Lead Economist, Africa Gender Innovation Lab and Chief Economists Office

A. Tasso
May 01, 2019

The data are accessible? Tried looking in the paper and online and can't seem to find them.

Eszter Czibor
May 01, 2019

Fascinating study indeed, and it tells a compelling story; however, there are a few potential issues that are worth mentioning.
First, the practice of exploring the drivers of a gap by adding covariates progressively and checking whether their inclusion reduces the estimated gap is widespread (I have certainly done it myself...), but the conclusions from this method are sensitive to the order in which these covariates are added (see e.g.
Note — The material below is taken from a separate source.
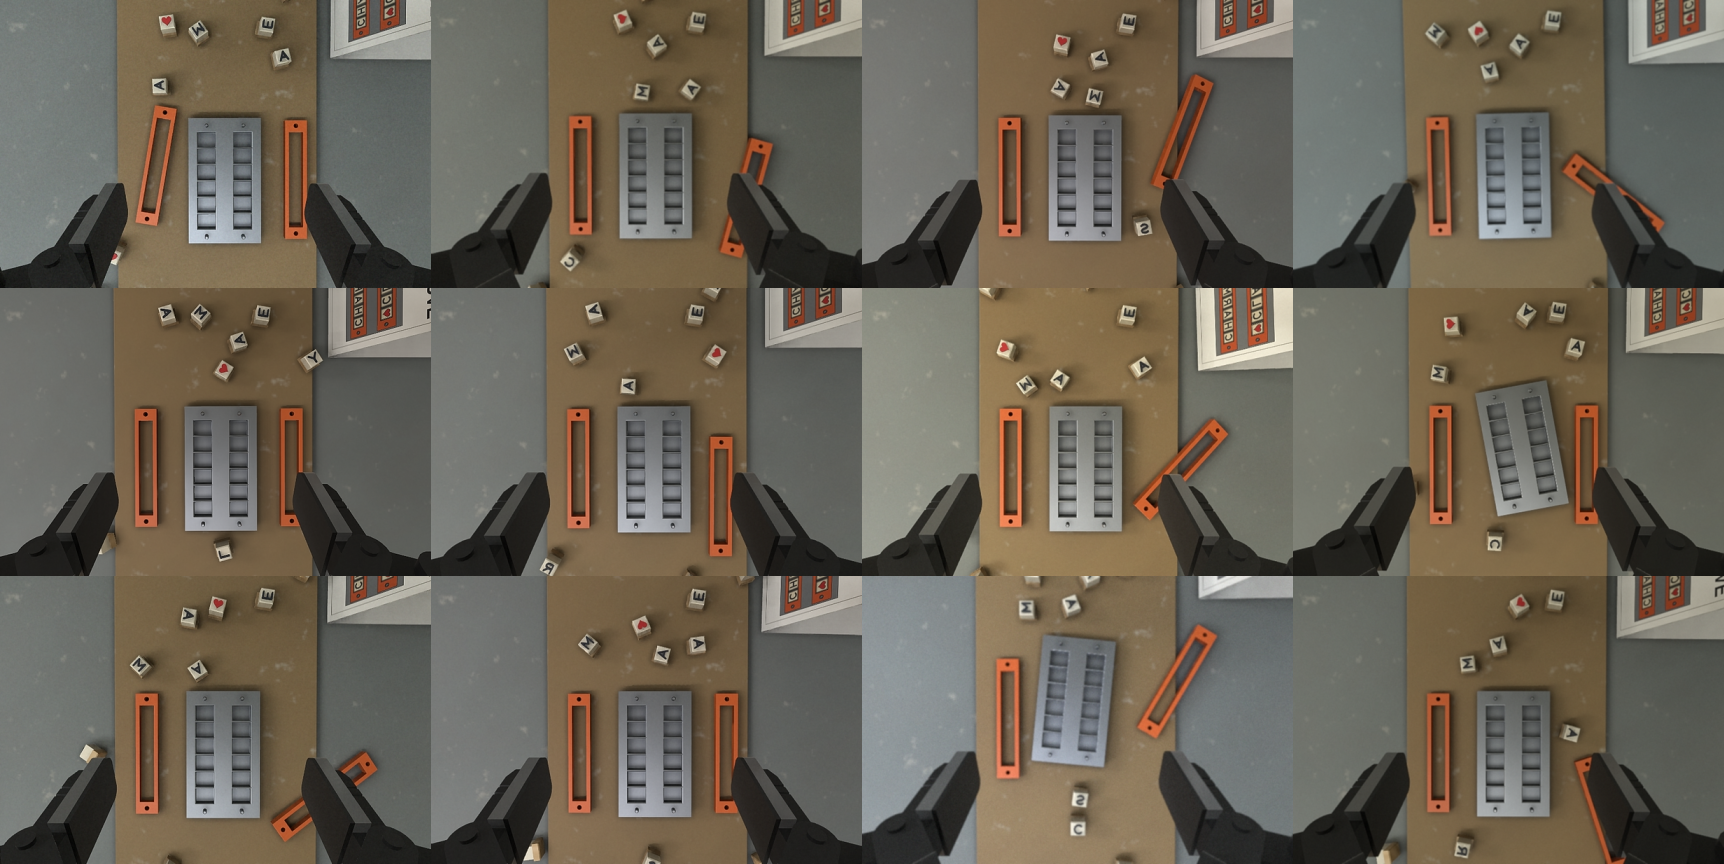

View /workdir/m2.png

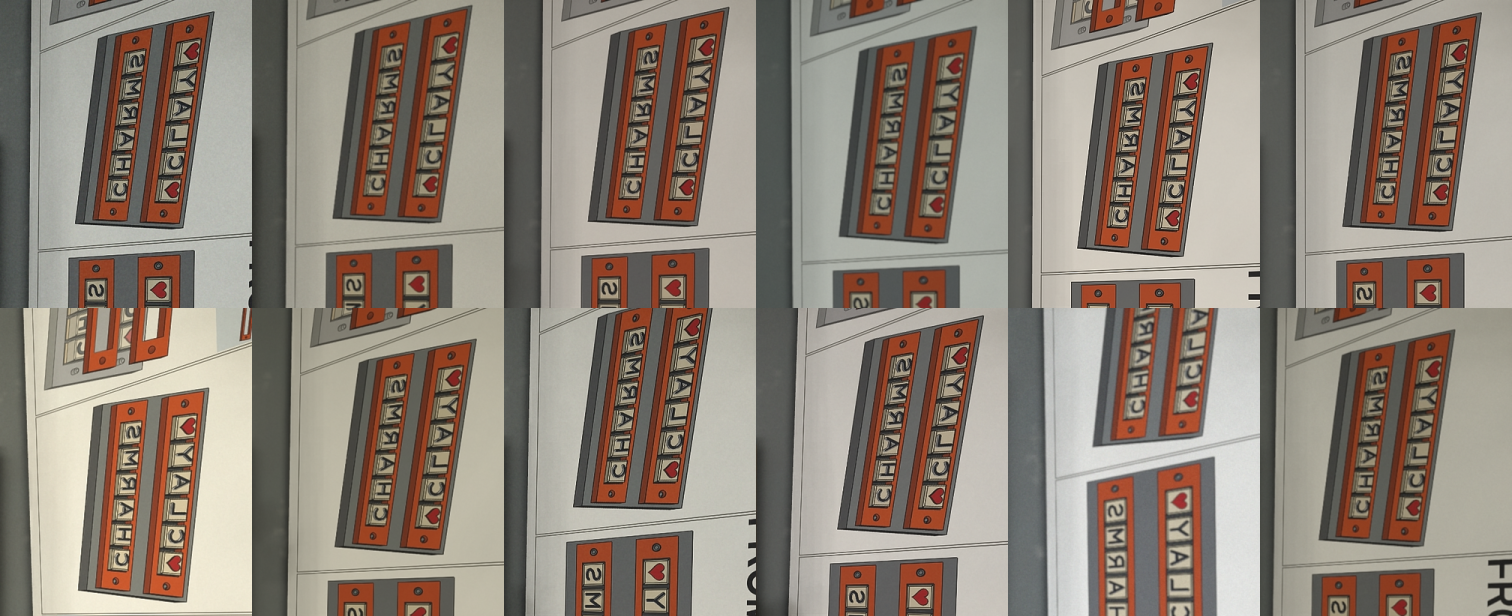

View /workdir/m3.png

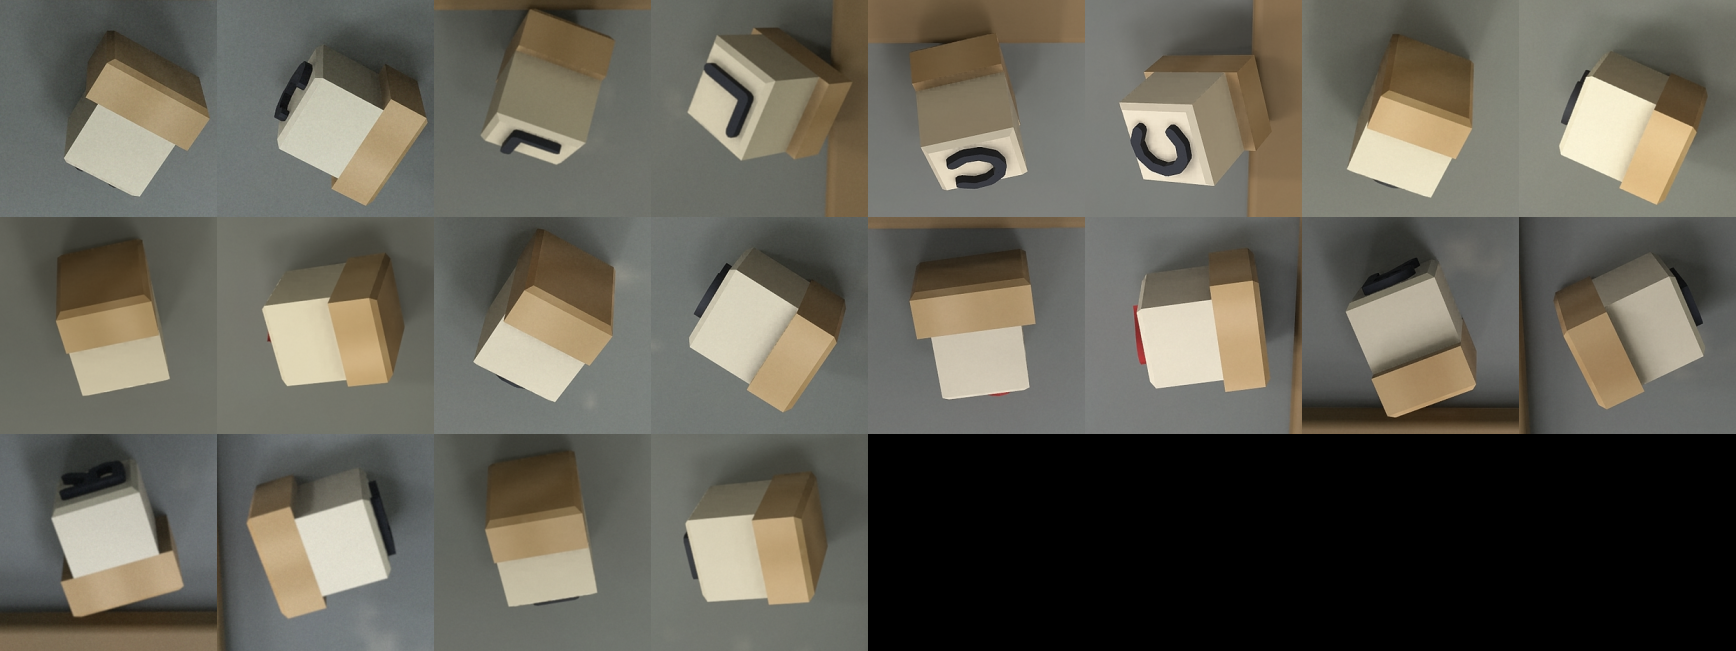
Gelback, 2014: It would thus be nice to see whether the paper's conclusions are robust to a) the sequence of adding covariates b) using different decomposition methods.
Second, I find that the conclusions from certain empirical findings are up for debate; e.g. the fact that repeat applicants tend to receive higher scores does not necessarily imply that people *should* apply again after a rejection ("Our results therefore serve as a reminder of the value of persistence in the face of rejection; in light of the results in Panel A, this is advice that is particularly important for female researchers and innovators at the early stages of their career"): given that the underlying proposal quality is unobserved, this association could simply reflect the selection process into repeat applications (i.e. people only apply again if they have a bulletproof second idea/proposal). Similarly, the fact that getting funded is followed by better career outcomes for women but not for men does not necessarily mean that women *benefit* more the funding, but could be a sign that the bar for funding was higher for female-led applications, so the process simply selects exceptional women. (Relatedly, it would be interesting to know whether conditional on their ratings, women-led applications are still less likely to be funded.)
Third, there is a worry that the broad/narrow classification picks up differences between proposals that are more related to content and topic than to writing style (e.g. "community" "contraceptive" and "health" are narrow, while "bacteria" "therapy" and "device" are broad). I am not arguing with the validity of the particular classification, but I wonder whether they pick up differences in research questions not controlled for by the ten main topic areas the authors include in their analysis. As such, the conclusion that "there is significant scope for female applicants to improve their scores by altering the words they use to describe their proposals" might be premature. This is a concern that I have seen many people mention in online conversations about the paper, so rather than elaborate on their point further, I refer to the broader challenge of trying to uncover the underlying data generating process in algorithmic prediction exercises (very illuminating discussion on p.96 here:
Finally, to ensure a homogeneous pool of applicants, the authors restrict their sample to proposals submitted by applicants who have both an academic or non-profit research affiliation and a US contact address. While this choice is understandable, it does reduce their analysis sample from 17,311 proposals to just 6,794. It would be great to see sensitivity tests that also include *all* US-based applicants, or academics/non-profit researchers from *all* countries where English is an official language.
These points notwithstanding, it is a nice study on a really important research question, and I am grateful for the authors for bringing attention to this topic!